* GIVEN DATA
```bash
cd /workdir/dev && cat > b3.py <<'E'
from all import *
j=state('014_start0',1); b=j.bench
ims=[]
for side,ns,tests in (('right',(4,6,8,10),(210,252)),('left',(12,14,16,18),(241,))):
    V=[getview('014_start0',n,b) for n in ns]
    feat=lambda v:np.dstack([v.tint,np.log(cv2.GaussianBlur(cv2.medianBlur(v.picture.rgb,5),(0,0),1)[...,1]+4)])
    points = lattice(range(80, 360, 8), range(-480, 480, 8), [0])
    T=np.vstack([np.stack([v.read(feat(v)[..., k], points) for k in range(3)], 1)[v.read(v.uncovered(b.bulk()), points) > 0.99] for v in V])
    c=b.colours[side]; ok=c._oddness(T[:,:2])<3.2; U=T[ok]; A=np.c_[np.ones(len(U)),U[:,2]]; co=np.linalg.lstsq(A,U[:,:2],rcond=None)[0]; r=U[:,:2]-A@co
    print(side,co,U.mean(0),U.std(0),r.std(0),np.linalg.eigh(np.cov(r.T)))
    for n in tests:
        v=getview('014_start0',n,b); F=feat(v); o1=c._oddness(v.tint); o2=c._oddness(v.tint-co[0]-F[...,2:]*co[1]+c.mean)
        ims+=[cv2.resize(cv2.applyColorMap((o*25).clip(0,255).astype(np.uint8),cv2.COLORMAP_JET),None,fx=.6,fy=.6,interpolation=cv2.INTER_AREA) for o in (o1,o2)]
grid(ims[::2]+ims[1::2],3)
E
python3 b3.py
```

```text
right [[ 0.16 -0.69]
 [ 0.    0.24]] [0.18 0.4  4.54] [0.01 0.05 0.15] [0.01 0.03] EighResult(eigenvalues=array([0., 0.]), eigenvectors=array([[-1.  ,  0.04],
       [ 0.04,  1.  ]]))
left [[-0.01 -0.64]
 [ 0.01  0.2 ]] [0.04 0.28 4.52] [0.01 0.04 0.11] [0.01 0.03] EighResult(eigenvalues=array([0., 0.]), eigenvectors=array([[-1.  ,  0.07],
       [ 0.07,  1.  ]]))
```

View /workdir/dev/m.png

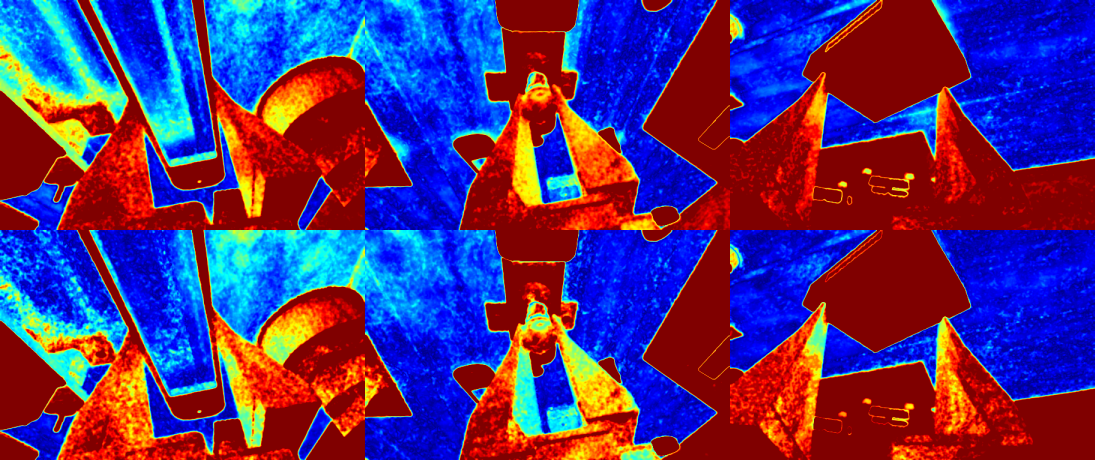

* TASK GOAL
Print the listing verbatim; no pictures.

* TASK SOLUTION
```bash
cd /workdir/dev && cat > b3.py <<'E'
from all import *
j=state('014_start0',1); b=j.bench
ims=[]
for side,ns,tests in (('right',(4,6,8,10),(210,252)),('left',(12,14,16,18),(241,))):
    V=[getview('014_start0',n,b) for n in ns]
    feat=lambda v:np.dstack([v.tint,np.log(cv2.GaussianBlur(cv2.medianBlur(v.picture.rgb,5),(0,0),1)[...,1]+4)])
    points = lattice(range(80, 360, 8), range(-480, 480, 8), [0])
    T=np.vstack([np.stack([v.read(feat(v)[..., k], points) for k in range(3)], 1)[v.read(v.uncovered(b.bulk()), points) > 0.99] for v in V])
    c=b.colours[side]; ok=c._oddness(T[:,:2])<3.2; U=T[ok]; A=np.c_[np.ones(len(U)),U[:,2]]; co=np.linalg.lstsq(A,U[:,:2],rcond=None)[0]; r=U[:,:2]-A@co
    print(side,co,U.mean(0),U.std(0),r.std(0),np.linalg.eigh(np.cov(r.T)))
    for n in tests:
        v=getview('014_start0',n,b); F=feat(v); o1=c._oddness(v.tint); o2=c._oddness(v.tint-co[0]-F[...,2:]*co[1]+c.mean)
        ims+=[cv2.resize(cv2.applyColorMap((o*25).clip(0,255).astype(np.uint8),cv2.COLORMAP_JET),None,fx=.6,fy=.6,interpolation=cv2.INTER_AREA) for o in (o1,o2)]
grid(ims[::2]+ims[1::2],3)
E
python3 b3.py
```

```text
right [[ 0.16 -0.69]
 [ 0.    0.24]] [0.18 0.4  4.54] [0.01 0.05 0.15] [0.01 0.03] EighResult(eigenvalues=array([0., 0.]), eigenvectors=array([[-1.  ,  0.04],
       [ 0.04,  1.  ]]))
left [[-0.01 -0.64]
 [ 0.01  0.2 ]] [0.04 0.28 4.52] [0.01 0.04 0.11] [0.01 0.03] EighResult(eigenvalues=array([0., 0.]), eigenvectors=array([[-1.  ,  0.07],
       [ 0.07,  1.  ]]))
```

View /workdir/dev/m.png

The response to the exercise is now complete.